La mise en place des structures départementales FFI de P1, qui s'étale sur plusieurs semaines, est loin d'être simple. La représentation des mouvements constitue l'un des problèmes les plus difficiles. Le chef régional donne son accord final aux désignations mais elles reviennent initialement aux mouvements et le cas échéant les Délégués militaires interviennent aussi.

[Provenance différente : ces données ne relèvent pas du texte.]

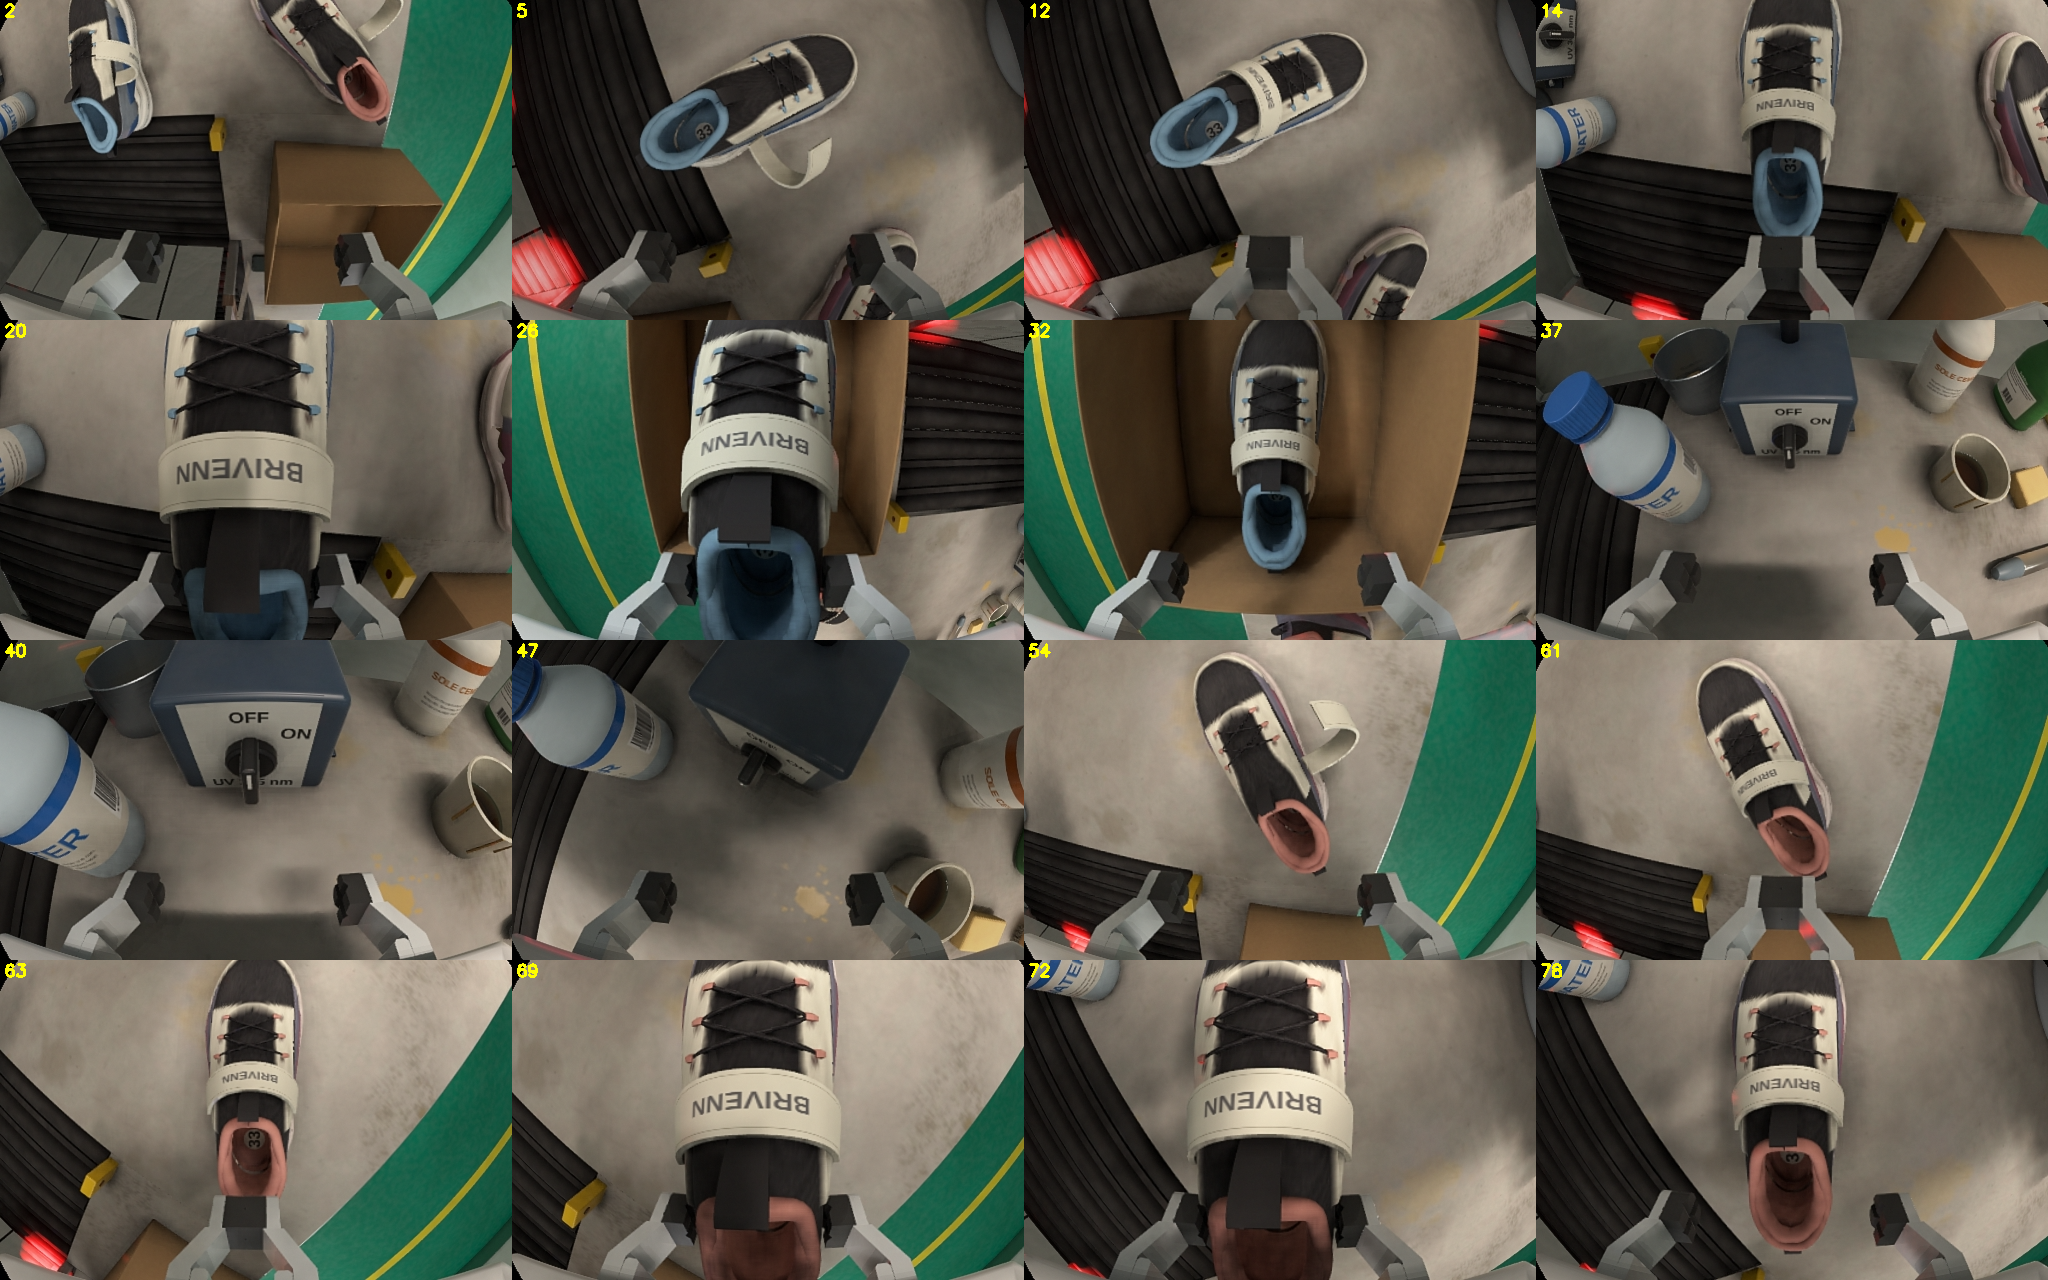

Fin juillet, chefs et états-majors départementaux sont pour l'essentiel en place dans la Seine (colonel de Marguerittes - "Lizé", OCM), en Seine-et-Oise Nord (Philippe Viannay - "Philippe" - de Défense de la France) et en Seine-et-Oise Sud (Pélissier - "Forestier, Duroc" - de Libération Nord, qui sera remplacé par Jacques Pastor - Front national - le 15 août). En Seine-et-Marne, les chefs départementaux des FFI sont successivement Jacques Desbois jusqu'à son arrestation le 24 juillet 1944, puis Hubert Desouches.
Roger Bourderon, "L'état-major régional FFI de la région parisienne de sa création à la percée d'Avranches" in Le Patriote Résistant, mai 2009.